Nous avons donc intérêt à surveiller étroitement le processus qui conduit au dimanche 25 mars 2012, à aller voter en masse ce jour-là et à sécuriser notre vote jusqu’au bout. Par rapport à la candidature de Macky Sall, j’ai eu des réserves que je n’ai jamais cachées. Cependant, les résultats du premier tour ne me laissent aucun autre choix que de voter et d’appeler à voter pour lui. Je préfère de loin le risque d’une gouvernance de cinq ans avec M. Sall, au prolongement de celle de Wade même pendant six mois.

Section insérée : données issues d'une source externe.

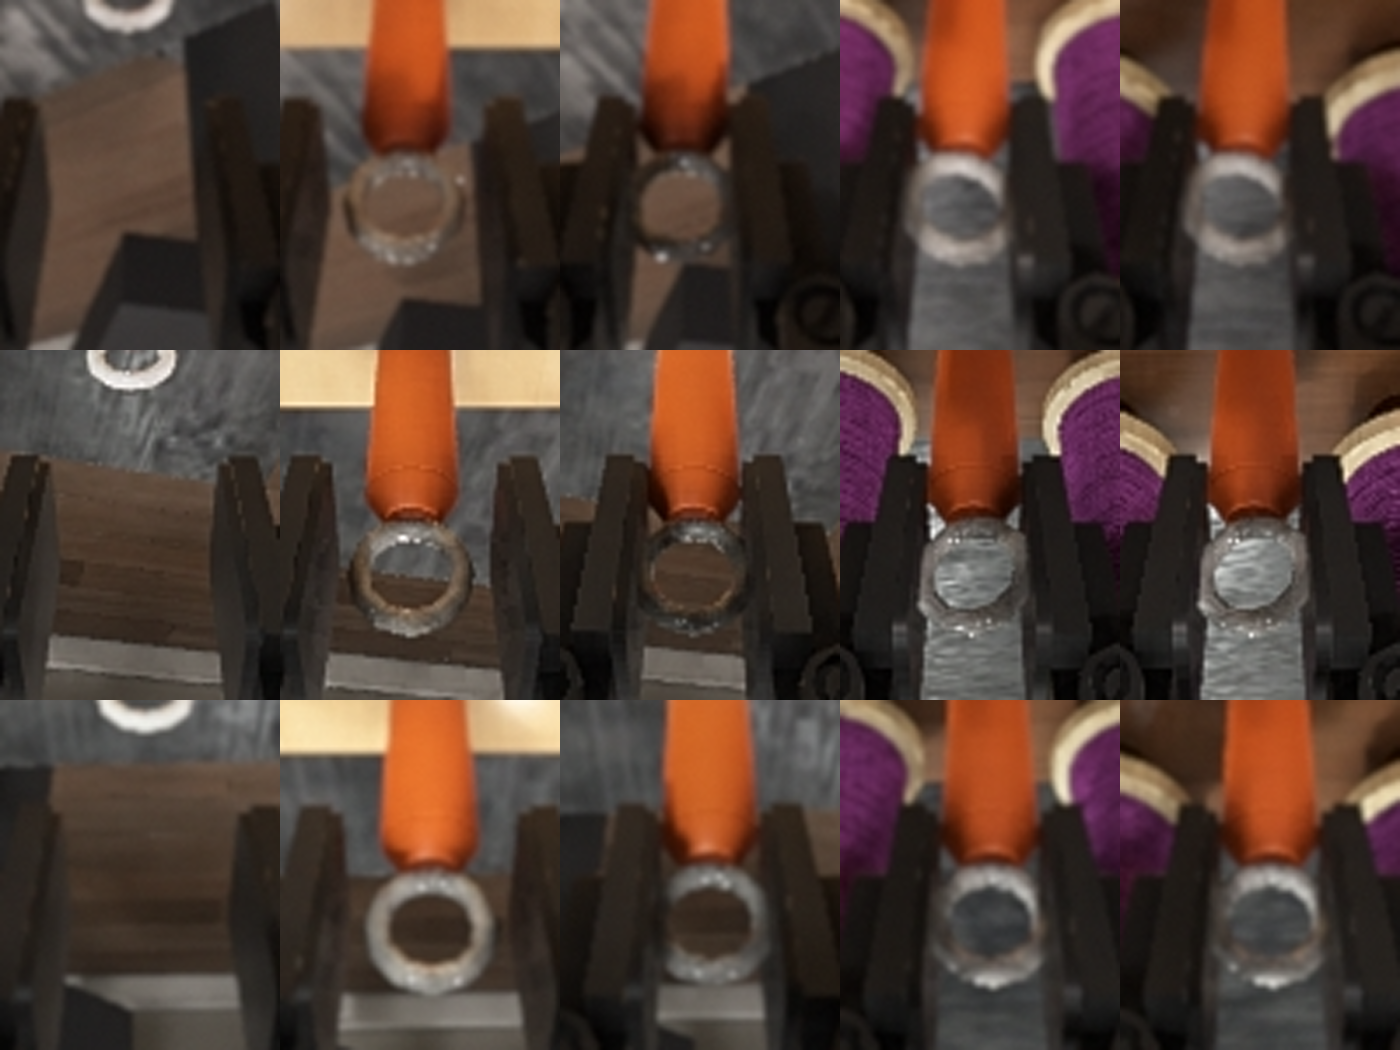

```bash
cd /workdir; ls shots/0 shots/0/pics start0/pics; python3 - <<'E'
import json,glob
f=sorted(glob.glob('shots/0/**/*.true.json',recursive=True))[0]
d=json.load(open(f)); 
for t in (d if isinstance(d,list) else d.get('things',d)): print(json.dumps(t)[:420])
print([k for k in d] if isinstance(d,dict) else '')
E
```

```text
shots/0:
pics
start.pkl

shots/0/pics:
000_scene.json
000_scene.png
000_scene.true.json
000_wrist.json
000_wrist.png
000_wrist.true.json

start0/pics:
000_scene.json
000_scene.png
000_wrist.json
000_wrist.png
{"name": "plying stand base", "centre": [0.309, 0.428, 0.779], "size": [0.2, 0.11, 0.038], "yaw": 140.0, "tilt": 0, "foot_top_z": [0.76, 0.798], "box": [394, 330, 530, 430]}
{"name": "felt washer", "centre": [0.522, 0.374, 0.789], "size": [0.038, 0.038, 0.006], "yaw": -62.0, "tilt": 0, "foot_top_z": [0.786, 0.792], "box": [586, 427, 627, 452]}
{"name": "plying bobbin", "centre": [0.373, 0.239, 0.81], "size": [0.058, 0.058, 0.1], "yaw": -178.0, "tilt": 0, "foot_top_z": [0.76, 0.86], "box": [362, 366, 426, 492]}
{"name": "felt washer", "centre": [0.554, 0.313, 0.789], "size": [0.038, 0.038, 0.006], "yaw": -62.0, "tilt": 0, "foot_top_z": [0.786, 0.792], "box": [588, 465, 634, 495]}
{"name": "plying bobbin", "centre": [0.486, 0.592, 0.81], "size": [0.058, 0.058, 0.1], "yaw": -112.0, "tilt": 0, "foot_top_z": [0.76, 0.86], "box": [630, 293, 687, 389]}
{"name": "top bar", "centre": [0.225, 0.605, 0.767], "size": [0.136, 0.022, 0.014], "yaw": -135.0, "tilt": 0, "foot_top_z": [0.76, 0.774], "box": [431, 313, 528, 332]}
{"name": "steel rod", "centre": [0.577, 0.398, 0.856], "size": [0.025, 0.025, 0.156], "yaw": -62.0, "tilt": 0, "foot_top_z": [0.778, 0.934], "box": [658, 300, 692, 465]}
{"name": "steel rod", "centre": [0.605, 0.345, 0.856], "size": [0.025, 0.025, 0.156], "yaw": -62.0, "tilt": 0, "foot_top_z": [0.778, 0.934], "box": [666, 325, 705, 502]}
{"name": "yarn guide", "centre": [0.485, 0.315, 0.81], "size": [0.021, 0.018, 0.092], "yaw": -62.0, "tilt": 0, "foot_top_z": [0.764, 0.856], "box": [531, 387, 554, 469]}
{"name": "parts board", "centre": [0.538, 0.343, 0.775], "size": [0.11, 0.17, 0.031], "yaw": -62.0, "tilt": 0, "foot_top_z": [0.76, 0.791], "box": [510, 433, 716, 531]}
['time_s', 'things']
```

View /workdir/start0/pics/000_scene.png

Je crois que le Sénégal a changé de contexte. Même si nous avons encore des efforts à faire en matière de mobilisation et de détermination, nous n’accepterons plus d’être gouvernés comme nous l’avons été pendant douze longues années par le vieux président politicien. Accordons donc au candidat Sall un préjugé plus ou moins favorable et, le moment venu, jugeons-le sur ses premiers actes de gouvernance ! S’ils sont en adéquation avec ses engagements antérieurs, nous l’appuierons. Nous le combattrons, par contre, s’il pose un seul pas sur le chemin tortueux laissé par son prédécesseur.